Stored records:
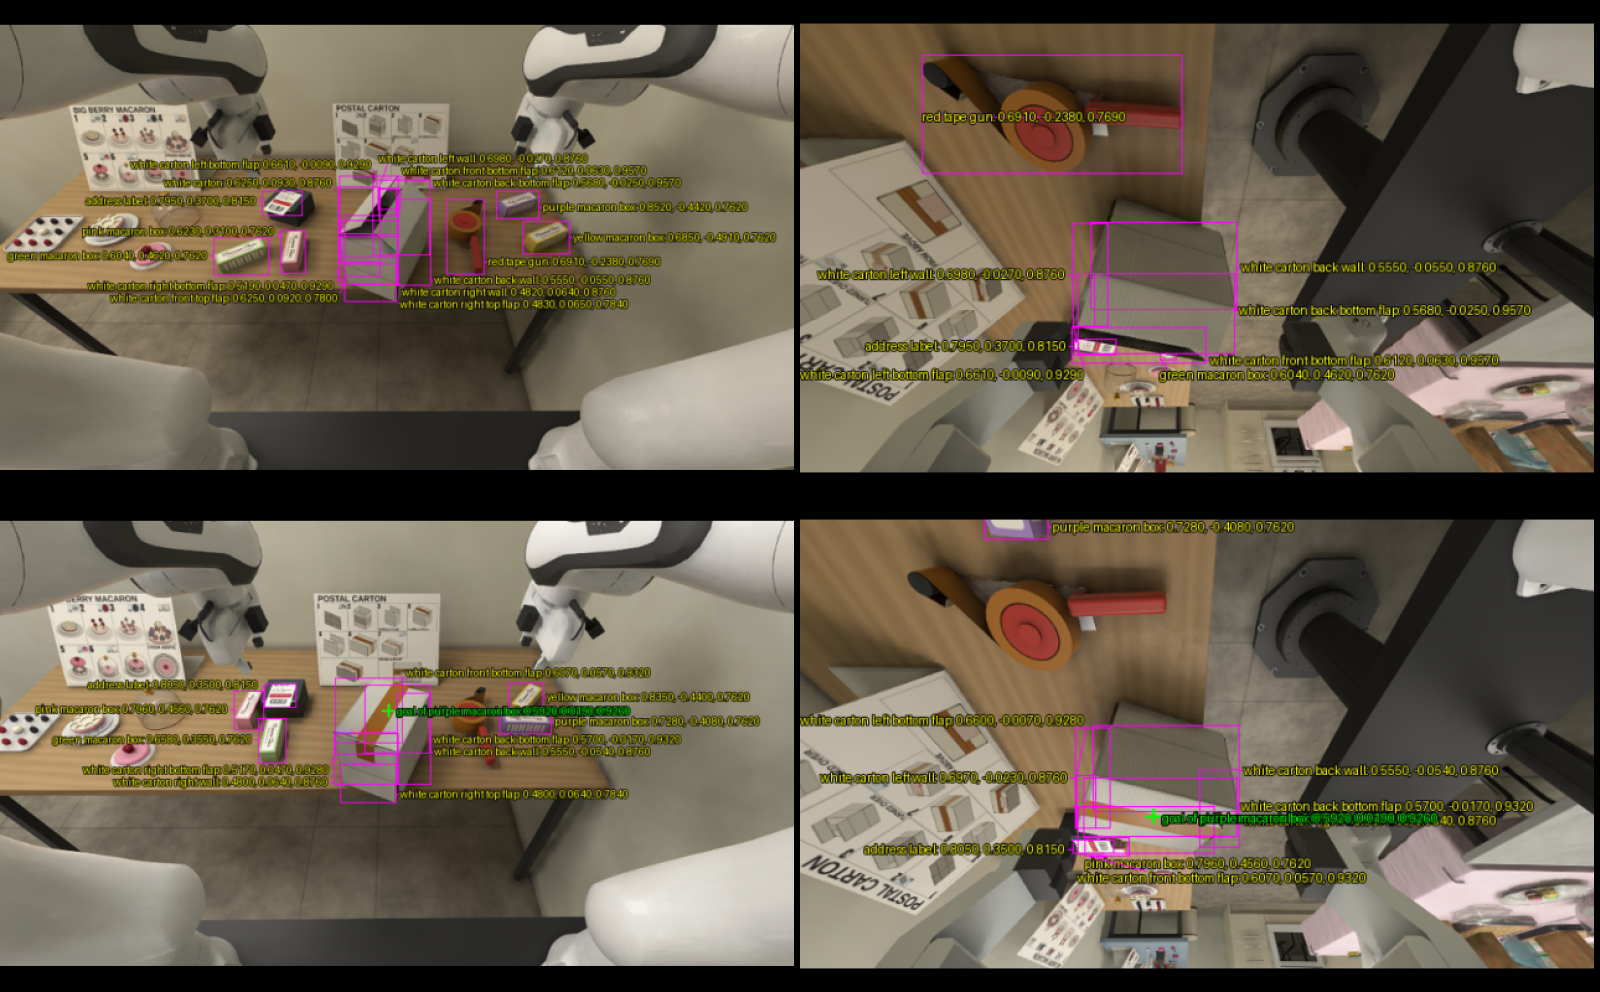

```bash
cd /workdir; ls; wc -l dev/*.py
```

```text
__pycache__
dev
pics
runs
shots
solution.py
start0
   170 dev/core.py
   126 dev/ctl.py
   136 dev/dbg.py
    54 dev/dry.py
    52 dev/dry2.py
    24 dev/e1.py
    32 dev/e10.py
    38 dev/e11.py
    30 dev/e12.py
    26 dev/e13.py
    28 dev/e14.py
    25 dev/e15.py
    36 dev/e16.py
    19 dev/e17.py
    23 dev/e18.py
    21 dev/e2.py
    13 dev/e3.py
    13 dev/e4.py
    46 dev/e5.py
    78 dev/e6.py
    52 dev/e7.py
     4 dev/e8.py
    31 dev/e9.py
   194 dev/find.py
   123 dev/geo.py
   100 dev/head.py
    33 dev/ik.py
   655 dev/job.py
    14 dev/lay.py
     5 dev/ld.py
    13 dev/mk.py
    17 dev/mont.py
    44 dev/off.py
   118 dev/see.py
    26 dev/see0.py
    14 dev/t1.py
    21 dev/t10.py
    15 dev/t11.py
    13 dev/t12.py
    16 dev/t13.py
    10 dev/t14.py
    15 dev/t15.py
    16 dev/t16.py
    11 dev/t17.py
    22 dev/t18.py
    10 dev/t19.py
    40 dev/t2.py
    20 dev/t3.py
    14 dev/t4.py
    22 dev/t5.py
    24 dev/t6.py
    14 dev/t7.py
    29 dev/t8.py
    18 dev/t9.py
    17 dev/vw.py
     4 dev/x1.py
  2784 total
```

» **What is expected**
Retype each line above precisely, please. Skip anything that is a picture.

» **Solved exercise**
```bash
cd /workdir; ls; wc -l dev/*.py
```

```text
__pycache__
dev
pics
runs
shots
solution.py
start0
   170 dev/core.py
   126 dev/ctl.py
   136 dev/dbg.py
    54 dev/dry.py
    52 dev/dry2.py
    24 dev/e1.py
    32 dev/e10.py
    38 dev/e11.py
    30 dev/e12.py
    26 dev/e13.py
    28 dev/e14.py
    25 dev/e15.py
    36 dev/e16.py
    19 dev/e17.py
    23 dev/e18.py
    21 dev/e2.py
    13 dev/e3.py
    13 dev/e4.py
    46 dev/e5.py
    78 dev/e6.py
    52 dev/e7.py
     4 dev/e8.py
    31 dev/e9.py
   194 dev/find.py
   123 dev/geo.py
   100 dev/head.py
    33 dev/ik.py
   655 dev/job.py
    14 dev/lay.py
     5 dev/ld.py
    13 dev/mk.py
    17 dev/mont.py
    44 dev/off.py
   118 dev/see.py
    26 dev/see0.py
    14 dev/t1.py
    21 dev/t10.py
    15 dev/t11.py
    13 dev/t12.py
    16 dev/t13.py
    10 dev/t14.py
    15 dev/t15.py
    16 dev/t16.py
    11 dev/t17.py
    22 dev/t18.py
    10 dev/t19.py
    40 dev/t2.py
    20 dev/t3.py
    14 dev/t4.py
    22 dev/t5.py
    24 dev/t6.py
    14 dev/t7.py
    29 dev/t8.py
    18 dev/t9.py
    17 dev/vw.py
     4 dev/x1.py
  2784 total
```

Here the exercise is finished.